This was coupled with the effects of the Human Rights Day holiday and the National Shutdown on 20 March 2023, as many dealers opted to close shop, said Naamsa.

However, the association added that domestic sales of new light commercial vehicles, bakkies and minibuses increased by 11.1% year-on-year, from 13,973 units in March 2022 to 15,529 units during March 2023.

Sales for the industry’s medium and heavy truck segments also reflected a positive performance during the month, at 870 units and 2,127 units, respectively.

Medium commercial vehicles showed an increase of 80 units sold, while heavy trucks and buses had an increase of 213 vehicles, representing a year-on-year increase of 10.1% and 11.1%, respectively.

The total reported industry sales of 50,157 vehicles comprise dealer sales, rental industry sales, and sales to government and industry corporate fleets.

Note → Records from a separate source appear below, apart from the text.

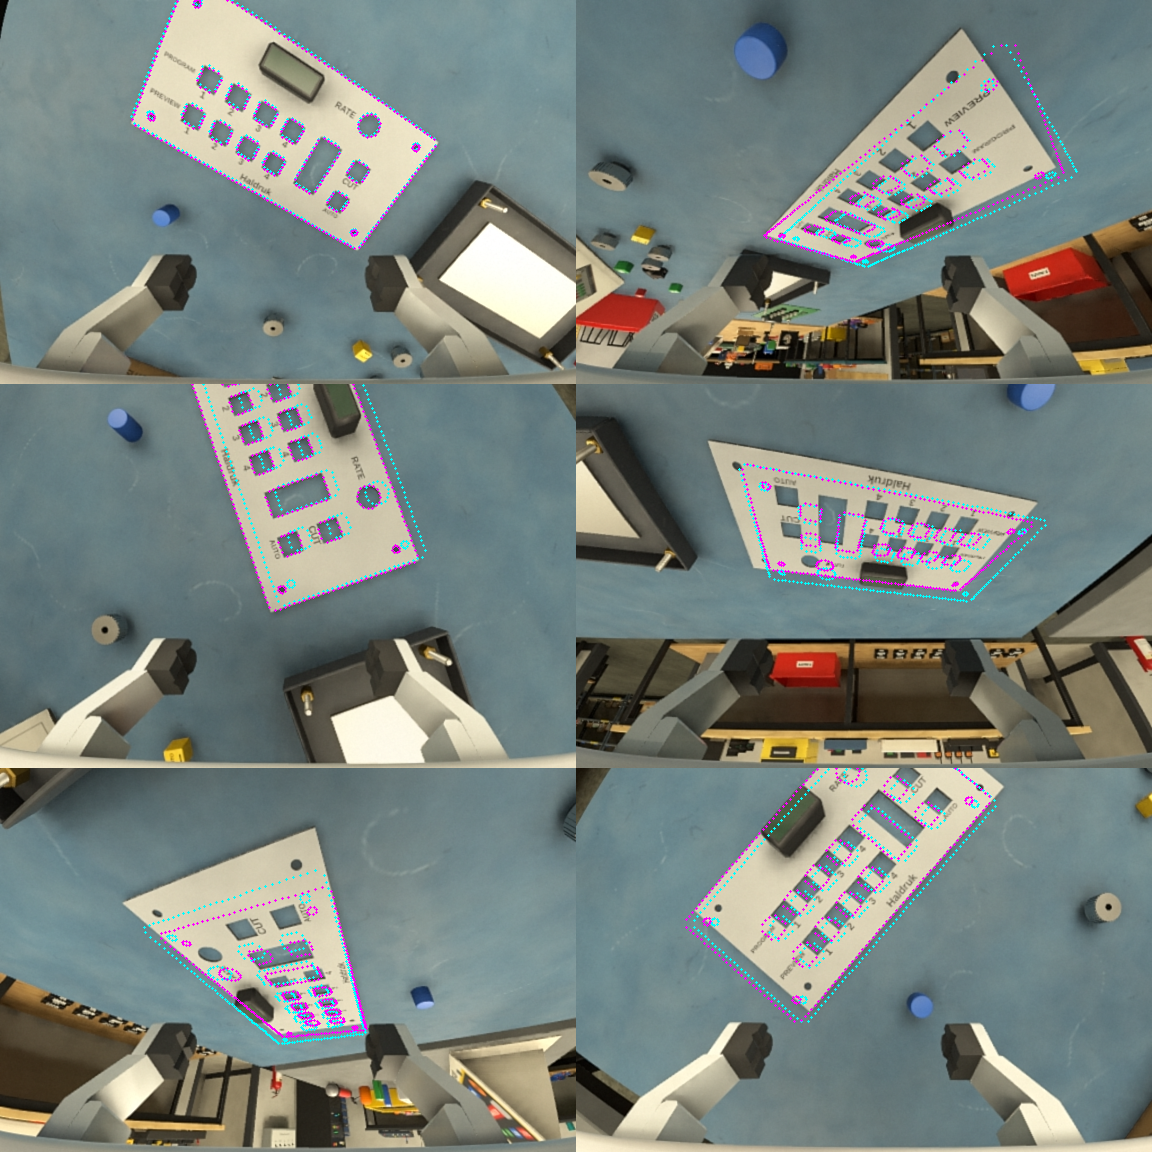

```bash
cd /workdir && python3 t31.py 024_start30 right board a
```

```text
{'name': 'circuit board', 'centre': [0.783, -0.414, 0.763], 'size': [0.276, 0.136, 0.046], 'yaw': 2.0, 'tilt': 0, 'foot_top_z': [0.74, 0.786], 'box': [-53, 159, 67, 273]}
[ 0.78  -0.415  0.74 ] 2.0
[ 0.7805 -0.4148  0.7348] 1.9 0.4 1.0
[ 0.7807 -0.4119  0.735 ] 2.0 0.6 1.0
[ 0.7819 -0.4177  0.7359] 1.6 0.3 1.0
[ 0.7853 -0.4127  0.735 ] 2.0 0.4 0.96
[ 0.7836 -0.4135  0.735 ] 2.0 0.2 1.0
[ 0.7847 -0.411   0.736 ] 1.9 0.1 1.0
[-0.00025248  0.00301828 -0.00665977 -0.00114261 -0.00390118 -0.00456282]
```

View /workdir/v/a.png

The breakdown of these four segments is as follows:

  • Dealers represented 87.3% of sales, with an estimated 43,801 units sold.
  • The rental industry represented 6.1% of sales.
  • Government sales represented 4.1% of sales.
  • Industry corporate fleets represented 2.5% of sales.

Notably, export sales increased by 1,026 units or 3,1% to 34,134 units in March 2023 compared to the 33,108 vehicles exported in March last year.

This is a positive sign on the back of a decline experienced in February 2023. The month-on-month export sales reflected an increase of 3,922 units to 34,134 units, compared to the 30,212 export vehicle units recorded for February – representing an increase of 12,9%.

Market forecast 

While vehicle production is ramping up and the overall performance of vehicle sales and export sales has been steadily increasing, the continued monetary policy tightening, domestic and global slowing growth, as well as energy shortages will have greater spillover to the overall performance of the industry moving forward, said Naamsa.

“The South African Reserve Bank (SARB) ‘s interest rates increase by 50 basis points to a prime lending rate of 11,25% is already impacting a shrinking disposable income purse many consumers rely on when making new vehicle sales decisions,” it said.

The perceived continued increase in interest rates would likely have a negative impact on the already severely financially constrained consumers, who will find it hard to justify the purchase of a new vehicle – impacting domestic sales.

However, despite this – and the persistent risk of prolonged load shedding – Naamsa remains upbeat that our forecast for domestic sales will grow by 6,3% (at 563,000 units) for 2023, and export sales will increase by 8,3% (380,900 units).